I just read an unsettling article about a movement to label pedophilia as a sexual orientation and not a disorder. Think a minute here. Then the flesh’s desire for sexual activity with children becomes a basic right. Can you imagine it being someone’s right to molest a child? Have you heard what’s beginning to be taught in public schools? All things about sexuality at young ages, things that used to be tabu. Why? Could there be a desire by many to teach our young children to feed the flesh? Or is there an enemy preparing our children to be used by those who will not control the desires of their own flesh because they’ve handed the law over to their own flesh and robbed it from You, God?

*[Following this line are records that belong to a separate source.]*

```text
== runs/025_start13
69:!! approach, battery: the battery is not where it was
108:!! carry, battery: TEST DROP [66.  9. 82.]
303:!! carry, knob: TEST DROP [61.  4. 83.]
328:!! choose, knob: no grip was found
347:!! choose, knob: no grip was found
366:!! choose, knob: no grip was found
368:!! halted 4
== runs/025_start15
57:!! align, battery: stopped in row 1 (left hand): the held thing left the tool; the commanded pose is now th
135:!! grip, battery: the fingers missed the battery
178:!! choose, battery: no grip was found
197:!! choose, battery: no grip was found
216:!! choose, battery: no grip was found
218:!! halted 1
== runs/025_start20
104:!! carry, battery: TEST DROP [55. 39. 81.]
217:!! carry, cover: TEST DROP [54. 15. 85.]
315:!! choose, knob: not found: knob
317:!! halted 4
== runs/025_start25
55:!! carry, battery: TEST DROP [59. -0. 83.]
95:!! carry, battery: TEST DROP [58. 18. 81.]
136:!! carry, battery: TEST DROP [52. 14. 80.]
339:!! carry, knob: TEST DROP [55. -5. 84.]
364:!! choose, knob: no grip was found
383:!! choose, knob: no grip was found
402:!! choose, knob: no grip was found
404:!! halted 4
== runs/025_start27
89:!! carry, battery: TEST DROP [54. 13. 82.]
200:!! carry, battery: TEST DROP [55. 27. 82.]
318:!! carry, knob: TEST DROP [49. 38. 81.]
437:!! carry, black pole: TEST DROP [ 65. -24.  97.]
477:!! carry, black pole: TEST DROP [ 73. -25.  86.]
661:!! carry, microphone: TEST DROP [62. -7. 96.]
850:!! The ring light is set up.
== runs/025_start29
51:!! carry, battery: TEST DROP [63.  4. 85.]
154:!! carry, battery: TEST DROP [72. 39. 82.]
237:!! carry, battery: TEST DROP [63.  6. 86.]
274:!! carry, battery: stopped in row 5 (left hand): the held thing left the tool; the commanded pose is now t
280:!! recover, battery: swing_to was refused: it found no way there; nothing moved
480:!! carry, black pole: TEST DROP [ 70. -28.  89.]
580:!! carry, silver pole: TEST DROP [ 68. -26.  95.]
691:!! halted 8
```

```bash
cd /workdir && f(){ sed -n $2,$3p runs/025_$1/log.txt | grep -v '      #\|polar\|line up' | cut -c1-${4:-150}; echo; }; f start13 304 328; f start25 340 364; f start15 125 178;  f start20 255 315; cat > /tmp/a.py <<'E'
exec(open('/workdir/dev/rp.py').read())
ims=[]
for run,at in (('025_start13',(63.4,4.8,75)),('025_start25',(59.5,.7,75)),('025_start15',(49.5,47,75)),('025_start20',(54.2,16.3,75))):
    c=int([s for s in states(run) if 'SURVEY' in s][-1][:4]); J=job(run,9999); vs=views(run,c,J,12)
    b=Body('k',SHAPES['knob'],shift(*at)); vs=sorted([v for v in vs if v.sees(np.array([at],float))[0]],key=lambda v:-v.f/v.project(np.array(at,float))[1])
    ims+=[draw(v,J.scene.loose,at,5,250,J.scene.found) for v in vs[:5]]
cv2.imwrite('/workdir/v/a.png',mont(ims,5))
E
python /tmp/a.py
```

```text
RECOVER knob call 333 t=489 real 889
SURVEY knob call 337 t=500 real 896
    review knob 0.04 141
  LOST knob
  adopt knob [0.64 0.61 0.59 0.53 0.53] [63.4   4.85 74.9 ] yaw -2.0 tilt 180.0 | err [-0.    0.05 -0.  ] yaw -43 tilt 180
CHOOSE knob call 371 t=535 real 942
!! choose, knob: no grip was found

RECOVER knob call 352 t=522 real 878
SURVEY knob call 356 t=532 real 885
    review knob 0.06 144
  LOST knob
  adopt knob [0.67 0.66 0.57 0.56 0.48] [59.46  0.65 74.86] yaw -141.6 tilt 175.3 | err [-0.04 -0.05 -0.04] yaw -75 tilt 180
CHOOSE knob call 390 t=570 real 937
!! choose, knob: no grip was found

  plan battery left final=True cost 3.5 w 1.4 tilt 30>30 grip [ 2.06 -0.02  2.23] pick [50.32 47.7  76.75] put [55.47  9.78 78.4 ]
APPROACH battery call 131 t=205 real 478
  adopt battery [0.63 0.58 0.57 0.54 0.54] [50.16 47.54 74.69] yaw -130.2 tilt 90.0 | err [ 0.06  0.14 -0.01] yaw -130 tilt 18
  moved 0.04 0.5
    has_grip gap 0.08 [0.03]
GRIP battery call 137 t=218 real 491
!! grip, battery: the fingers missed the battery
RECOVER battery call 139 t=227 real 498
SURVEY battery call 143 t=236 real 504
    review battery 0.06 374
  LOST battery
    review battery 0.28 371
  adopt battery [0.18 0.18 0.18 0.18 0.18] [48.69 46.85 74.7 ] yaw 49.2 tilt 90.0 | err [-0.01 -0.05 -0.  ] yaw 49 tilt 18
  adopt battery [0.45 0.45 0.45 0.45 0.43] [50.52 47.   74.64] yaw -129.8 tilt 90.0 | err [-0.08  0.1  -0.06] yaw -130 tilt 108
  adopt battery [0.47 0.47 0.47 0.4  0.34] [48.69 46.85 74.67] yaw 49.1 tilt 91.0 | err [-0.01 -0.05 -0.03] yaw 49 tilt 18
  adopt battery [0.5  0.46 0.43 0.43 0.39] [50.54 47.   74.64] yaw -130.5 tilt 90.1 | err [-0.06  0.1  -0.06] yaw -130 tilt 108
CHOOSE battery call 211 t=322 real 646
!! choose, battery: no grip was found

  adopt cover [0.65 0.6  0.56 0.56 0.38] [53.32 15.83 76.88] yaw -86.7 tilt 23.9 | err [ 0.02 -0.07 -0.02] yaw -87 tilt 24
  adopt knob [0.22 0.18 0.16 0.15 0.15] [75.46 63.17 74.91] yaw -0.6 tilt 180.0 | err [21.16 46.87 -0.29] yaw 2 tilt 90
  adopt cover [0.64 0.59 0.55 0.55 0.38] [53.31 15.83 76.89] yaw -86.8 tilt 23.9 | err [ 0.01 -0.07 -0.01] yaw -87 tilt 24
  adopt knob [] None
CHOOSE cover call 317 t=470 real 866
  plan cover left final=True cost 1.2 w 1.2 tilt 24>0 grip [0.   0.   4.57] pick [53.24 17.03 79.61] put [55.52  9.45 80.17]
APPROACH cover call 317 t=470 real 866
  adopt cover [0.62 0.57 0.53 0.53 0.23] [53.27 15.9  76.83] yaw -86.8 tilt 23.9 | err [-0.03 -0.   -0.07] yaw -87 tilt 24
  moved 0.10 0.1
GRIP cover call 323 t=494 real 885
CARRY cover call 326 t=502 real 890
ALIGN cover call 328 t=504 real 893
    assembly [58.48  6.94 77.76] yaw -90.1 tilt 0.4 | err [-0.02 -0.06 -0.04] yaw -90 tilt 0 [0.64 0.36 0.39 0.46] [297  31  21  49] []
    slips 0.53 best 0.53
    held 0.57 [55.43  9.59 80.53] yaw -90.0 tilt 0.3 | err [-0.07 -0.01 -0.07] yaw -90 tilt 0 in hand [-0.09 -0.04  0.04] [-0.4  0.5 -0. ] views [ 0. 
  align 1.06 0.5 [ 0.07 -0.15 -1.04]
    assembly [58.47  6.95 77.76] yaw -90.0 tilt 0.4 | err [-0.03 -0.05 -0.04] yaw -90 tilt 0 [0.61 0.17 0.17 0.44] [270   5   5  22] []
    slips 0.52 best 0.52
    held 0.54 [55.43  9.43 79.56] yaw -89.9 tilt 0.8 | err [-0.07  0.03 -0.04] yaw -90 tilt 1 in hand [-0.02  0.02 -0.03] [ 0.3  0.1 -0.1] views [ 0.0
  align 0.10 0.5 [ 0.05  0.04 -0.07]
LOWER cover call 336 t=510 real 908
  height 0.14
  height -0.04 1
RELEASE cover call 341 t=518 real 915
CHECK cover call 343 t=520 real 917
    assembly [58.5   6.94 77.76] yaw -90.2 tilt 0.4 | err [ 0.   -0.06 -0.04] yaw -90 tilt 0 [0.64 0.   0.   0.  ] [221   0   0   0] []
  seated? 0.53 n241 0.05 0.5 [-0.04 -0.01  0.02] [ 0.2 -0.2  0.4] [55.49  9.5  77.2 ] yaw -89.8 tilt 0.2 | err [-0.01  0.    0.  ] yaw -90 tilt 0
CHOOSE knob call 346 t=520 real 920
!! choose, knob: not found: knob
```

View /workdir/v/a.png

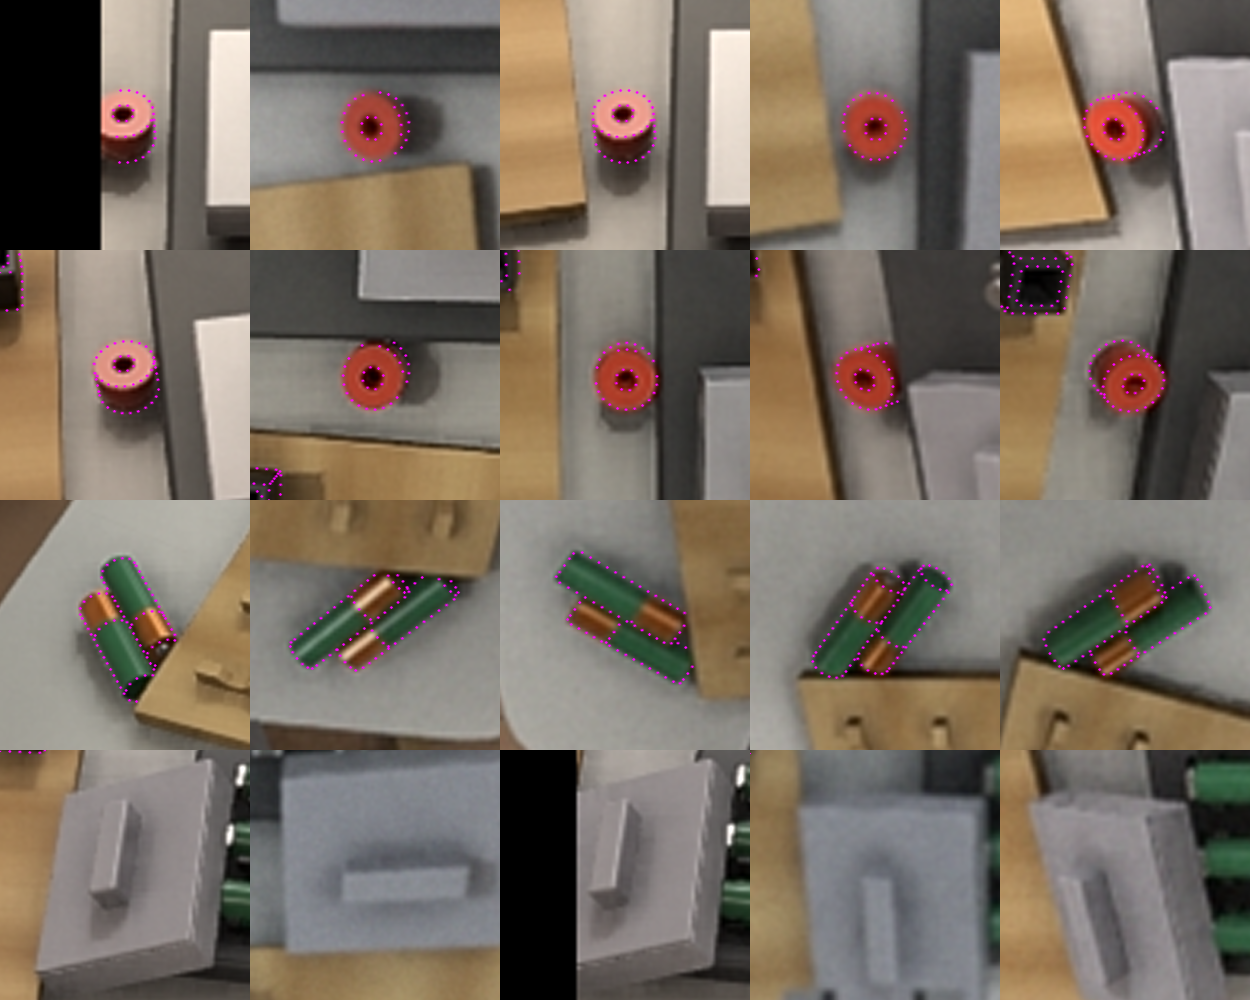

Self-actualization is the antagonist of Godly surrender. Jesus surrendered His basic rights and more that every one of us might have true life and have it abundantly. Lord, I don’t want to be sucked into the mindset of self-actualization because it’s the road to death. Proberbs 14:12 tells me, “There is a way which seems right unto a man, but the end thereof are the ways of death.” I want to walk in the way of life, not the way of death. Lord, You alone are the Way, the Truth, and the Life, and I want to walk in You. I want to love Your law because it’s all about You, and I want to love others like You loved me. And if it means, and I know it does, that I have to die to my flesh’s desires to live in You, then teach me to die so I might live. To hell with self-actualization, but to life and life eternal with Christ-actualization. The world doesn’t need more of me, it needs more of You. And the truth is, I can never be all that I was created to be until I surrender myself to my Creator.